Immediately after the candle shop, we went next door to the state museum. We didn’t tour the exhibits because Joan wanted to take a nature walk instead, but I did find, and buy, yet another book - this one a history of the Native Americans of the Great Lakes Area. I had been looking for such a book because my understanding of that phase of this area’s history seemed very weak,
so I was interested in filling the gap. Of course, it also means I have yet another unread book on the nightstand...
We ambled up the road another quarter mile or so to the trailhead for the Capser Trail. There’s a pamphlet outlining several trails you can take in the La Pointe area and its available at the ferry ticket offices. Joan had picked the Capser Trail because it was a short hike through a wood setting, giving a flavor of the natural part of the island. It was an easy hike filled with scenes of wildflowers in full bloom. In some areas, the blue, white, orange, and yellow flowers looked like a carpet - one of the best displays of wildflowers we’ve seen on this trip. The only problem with the hike is that it isn’t a loop, but ends on a boring asphalt road. Now what we should have done is just come back along the trail, but instead we walked the shoulder of the road, absorbing afternoon heat, and forcing cars to drive around us. But it did bring us back into a different part of the town.

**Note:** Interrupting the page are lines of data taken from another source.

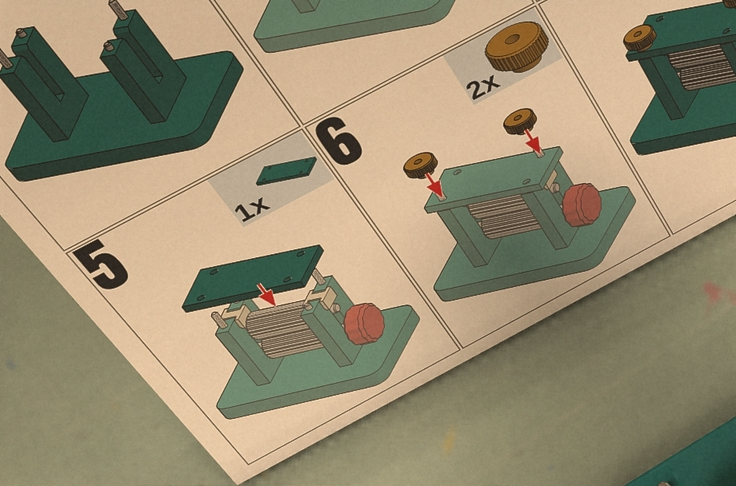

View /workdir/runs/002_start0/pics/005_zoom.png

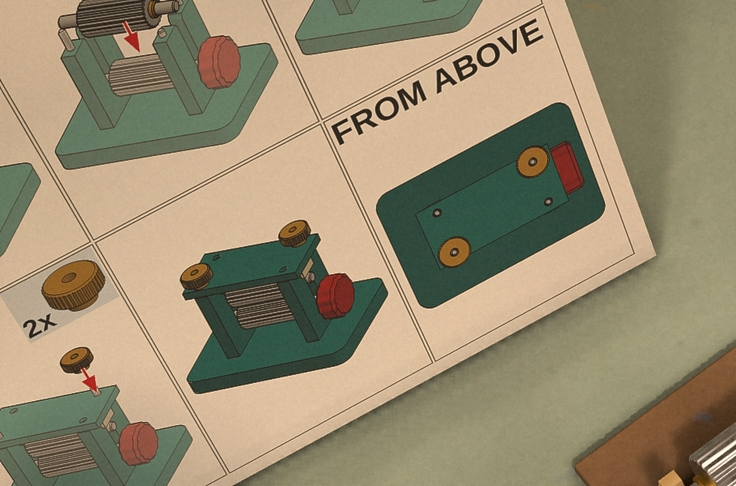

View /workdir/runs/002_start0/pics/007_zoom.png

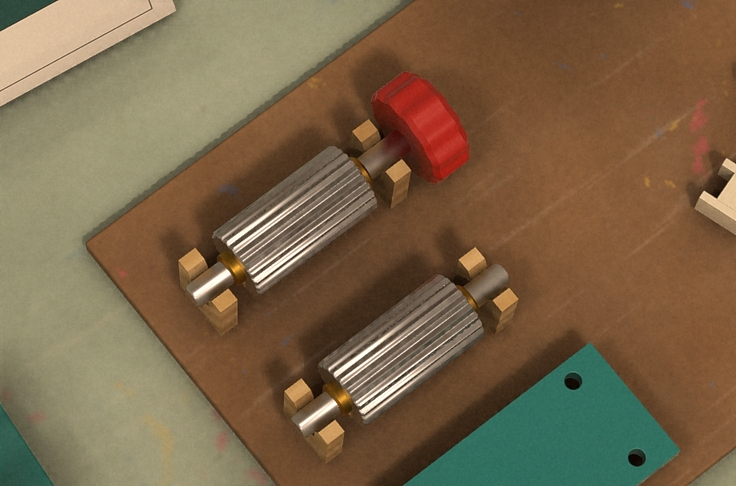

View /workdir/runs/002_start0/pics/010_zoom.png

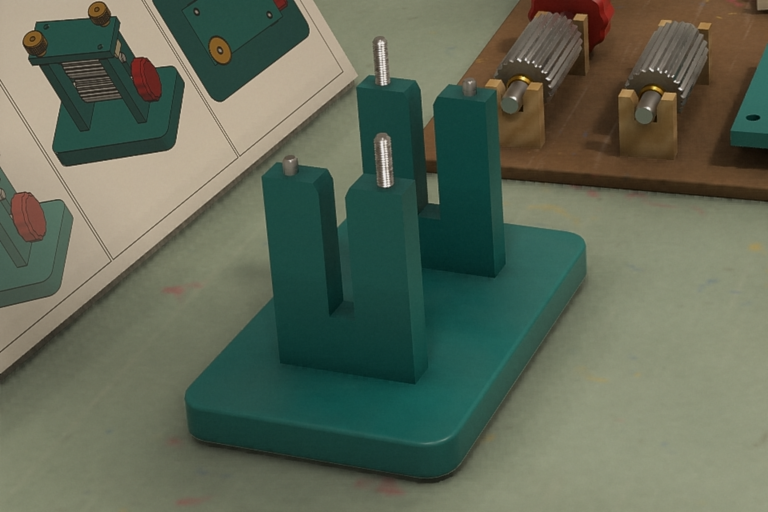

Hot and a little tired after hiking
more than two miles, I tried to find us a watering hole. The first place I found only offered beer and wine and I was looking for a fancy cocktail. Finally, in a guide booklet, I found a place at the other end of town called The Pub that looked promising. It was, however, another half-mile down the main drag of town. But the hike was worth it - they had terrific mixed drinks and we tried several different versions. They were tasty and cold and the view out the window of the beach scene below almost had a tropical feeling. (Reports were that the water had warmed to a balmy 55 degrees!)
Although we could have stayed there all evening, I think a few more of those drinks would have insured that we miss the ferry. And besides, we had to go pick up those candles before the store closed. So we shut down our bar scene and walked back to the candle shop.
Then we headed to the Seine for dinner. This was a terrific discovery, but it is kind of hard to describe. It certainly has a French style to it, but it is also
very much a farm-to-table operation. They pride themselves on local food. There are a couple of farms on the island and much of the produce they served came from there. The fish was caught locally, and the strawberries were from Bayfield, a noted producer of berries of many kinds. Joan ordered the Lake Trout and insists that this was the best version of Lake Trout she has had on the trip. I ordered a special of the day called a Beef Tri-tip Pot Pie. Really, though, it was more of a shepherds pie, because there was no pastry. The creamy mashed potatoes on top soaked up the gravy from very tender chunks of beef, mixed with root vegetables straight from the garden. The sauce was delicately seasoned, but very flavorful. Before the main courses, Joan and I shared a celery with Gorgonzola soup, and afterwards a Strawberry mousse made with fresh strawberries and cream. Their menu is very short, as is their wine list, but the meal was one of the best we’ve had on this trip. Not particularly cheap, it is worth every penny.
Full on good food and wine, we walked the few short blocks to the ferry and returned to the mainland before it got dark. Girls were happy to see us.
And so ends our stay in Wisconsin. We are packing up this morning and moving on to our last state, Minnesota. We have four stops there and three parks. Joan has a few rebellion items on her list too. We are tired, but looking forward to the last leg of our journey.